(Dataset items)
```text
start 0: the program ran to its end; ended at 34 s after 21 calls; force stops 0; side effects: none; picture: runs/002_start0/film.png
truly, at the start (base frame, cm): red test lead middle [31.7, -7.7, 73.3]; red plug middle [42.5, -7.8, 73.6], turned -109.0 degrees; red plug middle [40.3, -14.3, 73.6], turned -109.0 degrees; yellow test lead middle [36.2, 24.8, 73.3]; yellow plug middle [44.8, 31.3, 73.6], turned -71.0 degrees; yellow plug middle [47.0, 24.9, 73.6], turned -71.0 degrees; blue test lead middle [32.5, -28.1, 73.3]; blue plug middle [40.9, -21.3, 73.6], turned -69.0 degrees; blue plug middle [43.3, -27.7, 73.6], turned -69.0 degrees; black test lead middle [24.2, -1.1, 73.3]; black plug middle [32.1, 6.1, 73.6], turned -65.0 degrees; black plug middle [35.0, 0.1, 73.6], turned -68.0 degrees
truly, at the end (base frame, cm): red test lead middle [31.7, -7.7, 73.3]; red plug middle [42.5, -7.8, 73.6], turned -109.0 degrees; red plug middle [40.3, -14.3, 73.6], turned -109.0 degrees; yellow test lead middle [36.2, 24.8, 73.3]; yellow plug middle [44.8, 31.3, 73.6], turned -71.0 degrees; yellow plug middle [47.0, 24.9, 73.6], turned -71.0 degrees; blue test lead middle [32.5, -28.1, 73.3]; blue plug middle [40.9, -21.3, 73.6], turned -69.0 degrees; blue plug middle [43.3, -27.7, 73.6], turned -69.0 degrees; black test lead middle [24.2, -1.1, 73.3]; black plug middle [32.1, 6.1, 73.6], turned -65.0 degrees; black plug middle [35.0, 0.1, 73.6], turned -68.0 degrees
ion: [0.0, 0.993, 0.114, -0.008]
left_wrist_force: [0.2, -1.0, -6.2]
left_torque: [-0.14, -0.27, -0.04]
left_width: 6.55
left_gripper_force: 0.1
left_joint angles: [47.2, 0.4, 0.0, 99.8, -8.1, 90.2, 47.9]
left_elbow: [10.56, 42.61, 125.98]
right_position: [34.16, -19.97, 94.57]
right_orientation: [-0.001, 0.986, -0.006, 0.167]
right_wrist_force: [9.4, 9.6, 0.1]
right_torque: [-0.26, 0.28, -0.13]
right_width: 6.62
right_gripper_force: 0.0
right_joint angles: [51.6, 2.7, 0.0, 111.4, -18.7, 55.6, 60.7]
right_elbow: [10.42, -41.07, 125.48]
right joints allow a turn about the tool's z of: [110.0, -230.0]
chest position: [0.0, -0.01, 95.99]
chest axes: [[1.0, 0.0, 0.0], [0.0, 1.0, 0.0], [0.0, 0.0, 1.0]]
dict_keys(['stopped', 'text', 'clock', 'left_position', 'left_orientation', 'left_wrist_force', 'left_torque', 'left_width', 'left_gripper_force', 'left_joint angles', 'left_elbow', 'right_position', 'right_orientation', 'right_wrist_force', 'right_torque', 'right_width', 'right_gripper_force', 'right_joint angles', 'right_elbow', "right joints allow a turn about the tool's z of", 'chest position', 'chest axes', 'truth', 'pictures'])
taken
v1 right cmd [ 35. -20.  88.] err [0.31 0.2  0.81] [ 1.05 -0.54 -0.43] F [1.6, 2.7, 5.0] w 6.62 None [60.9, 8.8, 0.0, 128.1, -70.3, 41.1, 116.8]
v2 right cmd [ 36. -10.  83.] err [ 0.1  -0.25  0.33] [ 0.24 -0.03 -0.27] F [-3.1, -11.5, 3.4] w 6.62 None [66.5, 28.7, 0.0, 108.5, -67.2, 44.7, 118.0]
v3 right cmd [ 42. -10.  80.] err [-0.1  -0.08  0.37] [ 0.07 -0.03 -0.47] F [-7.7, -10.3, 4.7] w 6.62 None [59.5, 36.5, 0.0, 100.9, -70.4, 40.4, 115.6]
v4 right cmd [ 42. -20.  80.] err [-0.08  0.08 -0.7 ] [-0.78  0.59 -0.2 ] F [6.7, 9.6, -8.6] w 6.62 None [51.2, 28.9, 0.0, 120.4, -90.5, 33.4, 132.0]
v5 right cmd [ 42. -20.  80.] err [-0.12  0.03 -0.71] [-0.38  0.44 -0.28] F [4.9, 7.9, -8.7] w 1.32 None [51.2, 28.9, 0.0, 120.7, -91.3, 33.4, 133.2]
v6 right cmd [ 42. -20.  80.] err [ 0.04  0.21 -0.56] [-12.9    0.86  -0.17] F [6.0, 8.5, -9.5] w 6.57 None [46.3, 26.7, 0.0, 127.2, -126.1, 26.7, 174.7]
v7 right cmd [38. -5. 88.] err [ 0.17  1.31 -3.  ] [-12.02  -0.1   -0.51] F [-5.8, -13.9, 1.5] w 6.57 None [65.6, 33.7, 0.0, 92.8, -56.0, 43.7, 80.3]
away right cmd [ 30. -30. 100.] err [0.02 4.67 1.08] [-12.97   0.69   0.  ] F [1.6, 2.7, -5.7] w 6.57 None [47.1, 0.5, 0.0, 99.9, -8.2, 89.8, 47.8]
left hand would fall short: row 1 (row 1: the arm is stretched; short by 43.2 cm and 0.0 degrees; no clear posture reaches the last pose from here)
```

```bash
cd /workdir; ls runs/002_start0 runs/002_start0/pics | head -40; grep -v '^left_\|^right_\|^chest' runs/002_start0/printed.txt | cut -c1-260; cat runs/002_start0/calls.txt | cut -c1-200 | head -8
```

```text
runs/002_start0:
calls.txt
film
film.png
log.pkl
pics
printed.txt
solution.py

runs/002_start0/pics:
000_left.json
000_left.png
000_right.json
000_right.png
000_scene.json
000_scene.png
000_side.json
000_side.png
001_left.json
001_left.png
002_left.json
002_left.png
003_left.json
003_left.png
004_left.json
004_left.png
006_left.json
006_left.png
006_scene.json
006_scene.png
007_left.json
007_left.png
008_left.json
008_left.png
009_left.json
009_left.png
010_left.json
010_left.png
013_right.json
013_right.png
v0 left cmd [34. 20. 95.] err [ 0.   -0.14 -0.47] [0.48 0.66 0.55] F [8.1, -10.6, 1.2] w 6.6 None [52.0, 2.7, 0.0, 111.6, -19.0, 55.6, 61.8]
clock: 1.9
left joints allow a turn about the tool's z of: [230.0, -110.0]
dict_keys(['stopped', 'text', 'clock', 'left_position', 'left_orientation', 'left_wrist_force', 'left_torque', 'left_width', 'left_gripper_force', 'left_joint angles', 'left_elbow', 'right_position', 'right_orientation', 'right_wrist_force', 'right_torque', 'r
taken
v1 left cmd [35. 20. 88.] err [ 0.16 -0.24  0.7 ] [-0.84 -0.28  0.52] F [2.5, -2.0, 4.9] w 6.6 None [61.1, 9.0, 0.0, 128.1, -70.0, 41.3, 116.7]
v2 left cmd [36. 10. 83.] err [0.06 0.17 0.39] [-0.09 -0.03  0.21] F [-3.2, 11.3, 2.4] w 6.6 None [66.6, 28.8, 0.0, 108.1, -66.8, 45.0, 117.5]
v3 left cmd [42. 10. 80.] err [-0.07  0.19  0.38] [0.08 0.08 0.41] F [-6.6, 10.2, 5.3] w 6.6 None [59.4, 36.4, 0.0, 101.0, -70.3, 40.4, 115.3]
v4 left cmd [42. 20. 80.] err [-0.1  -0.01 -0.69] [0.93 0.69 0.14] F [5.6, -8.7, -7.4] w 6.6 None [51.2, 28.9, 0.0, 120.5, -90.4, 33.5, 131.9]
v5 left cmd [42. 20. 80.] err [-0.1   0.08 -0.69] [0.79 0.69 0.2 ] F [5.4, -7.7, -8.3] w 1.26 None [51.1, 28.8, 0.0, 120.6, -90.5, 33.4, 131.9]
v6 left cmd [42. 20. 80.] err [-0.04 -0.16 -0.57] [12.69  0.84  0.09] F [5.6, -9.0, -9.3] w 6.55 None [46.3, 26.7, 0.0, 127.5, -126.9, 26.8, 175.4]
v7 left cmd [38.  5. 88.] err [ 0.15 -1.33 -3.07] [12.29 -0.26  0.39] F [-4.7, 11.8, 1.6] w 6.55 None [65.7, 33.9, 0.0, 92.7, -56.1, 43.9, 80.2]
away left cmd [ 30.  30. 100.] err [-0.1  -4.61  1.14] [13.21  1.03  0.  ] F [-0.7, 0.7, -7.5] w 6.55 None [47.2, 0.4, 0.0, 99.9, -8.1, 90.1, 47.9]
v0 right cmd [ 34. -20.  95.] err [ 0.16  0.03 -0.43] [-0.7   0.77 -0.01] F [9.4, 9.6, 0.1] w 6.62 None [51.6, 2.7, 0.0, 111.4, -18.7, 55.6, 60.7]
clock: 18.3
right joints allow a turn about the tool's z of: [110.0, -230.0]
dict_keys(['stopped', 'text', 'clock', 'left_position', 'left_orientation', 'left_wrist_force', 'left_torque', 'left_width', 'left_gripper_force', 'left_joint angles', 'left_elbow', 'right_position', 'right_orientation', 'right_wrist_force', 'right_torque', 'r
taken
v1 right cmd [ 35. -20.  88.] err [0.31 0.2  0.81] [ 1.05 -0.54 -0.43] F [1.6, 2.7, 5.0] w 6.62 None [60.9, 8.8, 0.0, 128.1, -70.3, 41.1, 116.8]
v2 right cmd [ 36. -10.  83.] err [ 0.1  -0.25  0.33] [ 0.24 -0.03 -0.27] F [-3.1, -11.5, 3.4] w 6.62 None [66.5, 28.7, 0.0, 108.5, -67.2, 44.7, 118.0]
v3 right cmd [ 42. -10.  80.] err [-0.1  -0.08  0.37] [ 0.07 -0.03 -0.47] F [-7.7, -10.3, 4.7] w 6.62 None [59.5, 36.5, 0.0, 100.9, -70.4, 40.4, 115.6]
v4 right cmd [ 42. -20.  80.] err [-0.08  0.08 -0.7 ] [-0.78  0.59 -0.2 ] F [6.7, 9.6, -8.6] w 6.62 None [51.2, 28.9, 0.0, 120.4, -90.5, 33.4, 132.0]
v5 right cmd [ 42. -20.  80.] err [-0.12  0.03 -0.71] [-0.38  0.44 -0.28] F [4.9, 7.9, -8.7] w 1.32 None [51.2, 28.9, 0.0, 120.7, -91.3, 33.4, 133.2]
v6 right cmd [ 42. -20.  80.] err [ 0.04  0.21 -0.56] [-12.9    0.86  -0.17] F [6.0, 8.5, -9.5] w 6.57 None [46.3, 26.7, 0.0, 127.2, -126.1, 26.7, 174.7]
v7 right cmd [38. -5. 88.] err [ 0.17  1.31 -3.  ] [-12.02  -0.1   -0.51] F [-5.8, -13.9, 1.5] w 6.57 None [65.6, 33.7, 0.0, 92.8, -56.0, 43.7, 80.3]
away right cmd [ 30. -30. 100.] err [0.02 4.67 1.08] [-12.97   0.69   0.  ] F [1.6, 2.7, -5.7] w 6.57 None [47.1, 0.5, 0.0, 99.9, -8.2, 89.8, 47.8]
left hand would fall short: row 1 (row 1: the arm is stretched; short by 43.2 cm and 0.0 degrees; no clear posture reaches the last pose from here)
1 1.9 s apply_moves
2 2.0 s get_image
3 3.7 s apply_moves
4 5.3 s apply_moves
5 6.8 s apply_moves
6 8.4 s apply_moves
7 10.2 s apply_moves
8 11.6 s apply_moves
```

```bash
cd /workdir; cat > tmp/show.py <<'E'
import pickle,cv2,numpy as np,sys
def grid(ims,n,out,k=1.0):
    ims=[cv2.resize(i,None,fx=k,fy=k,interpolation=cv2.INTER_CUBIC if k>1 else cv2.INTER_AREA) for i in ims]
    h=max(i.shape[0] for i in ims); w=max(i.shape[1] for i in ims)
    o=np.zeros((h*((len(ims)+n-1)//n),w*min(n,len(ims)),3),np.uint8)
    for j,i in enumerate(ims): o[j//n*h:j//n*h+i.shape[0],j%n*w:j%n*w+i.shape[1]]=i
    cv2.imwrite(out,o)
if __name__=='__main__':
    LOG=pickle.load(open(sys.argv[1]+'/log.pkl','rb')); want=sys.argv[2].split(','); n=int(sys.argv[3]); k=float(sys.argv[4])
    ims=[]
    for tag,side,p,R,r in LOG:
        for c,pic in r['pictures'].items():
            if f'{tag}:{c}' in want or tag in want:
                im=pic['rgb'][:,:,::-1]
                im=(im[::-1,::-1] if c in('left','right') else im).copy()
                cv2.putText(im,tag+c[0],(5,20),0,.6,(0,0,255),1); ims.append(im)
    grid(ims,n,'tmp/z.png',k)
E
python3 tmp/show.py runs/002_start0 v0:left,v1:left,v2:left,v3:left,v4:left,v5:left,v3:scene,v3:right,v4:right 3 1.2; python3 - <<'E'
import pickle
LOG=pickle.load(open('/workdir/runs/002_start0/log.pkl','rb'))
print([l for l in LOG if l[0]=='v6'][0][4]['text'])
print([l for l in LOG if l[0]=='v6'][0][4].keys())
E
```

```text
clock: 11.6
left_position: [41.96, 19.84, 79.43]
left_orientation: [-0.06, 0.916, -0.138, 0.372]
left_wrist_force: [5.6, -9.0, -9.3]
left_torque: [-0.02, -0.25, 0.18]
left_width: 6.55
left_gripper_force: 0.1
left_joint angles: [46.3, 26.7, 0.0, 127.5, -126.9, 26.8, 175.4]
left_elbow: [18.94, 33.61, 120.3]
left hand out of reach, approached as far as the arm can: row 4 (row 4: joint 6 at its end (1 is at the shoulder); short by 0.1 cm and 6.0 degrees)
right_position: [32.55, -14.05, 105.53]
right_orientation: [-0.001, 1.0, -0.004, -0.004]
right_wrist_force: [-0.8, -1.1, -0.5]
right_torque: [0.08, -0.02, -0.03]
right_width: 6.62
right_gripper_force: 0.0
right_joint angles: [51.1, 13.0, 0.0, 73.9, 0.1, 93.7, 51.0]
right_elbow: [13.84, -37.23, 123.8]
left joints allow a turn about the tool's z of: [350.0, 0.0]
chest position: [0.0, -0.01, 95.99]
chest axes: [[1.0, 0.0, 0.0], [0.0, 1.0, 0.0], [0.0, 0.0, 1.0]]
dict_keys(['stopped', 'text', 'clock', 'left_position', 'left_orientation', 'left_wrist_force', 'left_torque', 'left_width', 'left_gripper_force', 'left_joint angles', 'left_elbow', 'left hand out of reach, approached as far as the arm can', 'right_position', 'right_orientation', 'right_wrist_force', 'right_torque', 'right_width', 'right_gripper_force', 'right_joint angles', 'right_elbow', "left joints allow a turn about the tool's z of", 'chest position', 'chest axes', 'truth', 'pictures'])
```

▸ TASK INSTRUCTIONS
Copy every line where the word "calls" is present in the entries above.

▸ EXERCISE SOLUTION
start 0: the program ran to its end; ended at 34 s after 21 calls; force stops 0; side effects: none; picture: runs/002_start0/film.png
cd /workdir; ls runs/002_start0 runs/002_start0/pics | head -40; grep -v '^left_\|^right_\|^chest' runs/002_start0/printed.txt | cut -c1-260; cat runs/002_start0/calls.txt | cut -c1-200 | head -8
calls.txt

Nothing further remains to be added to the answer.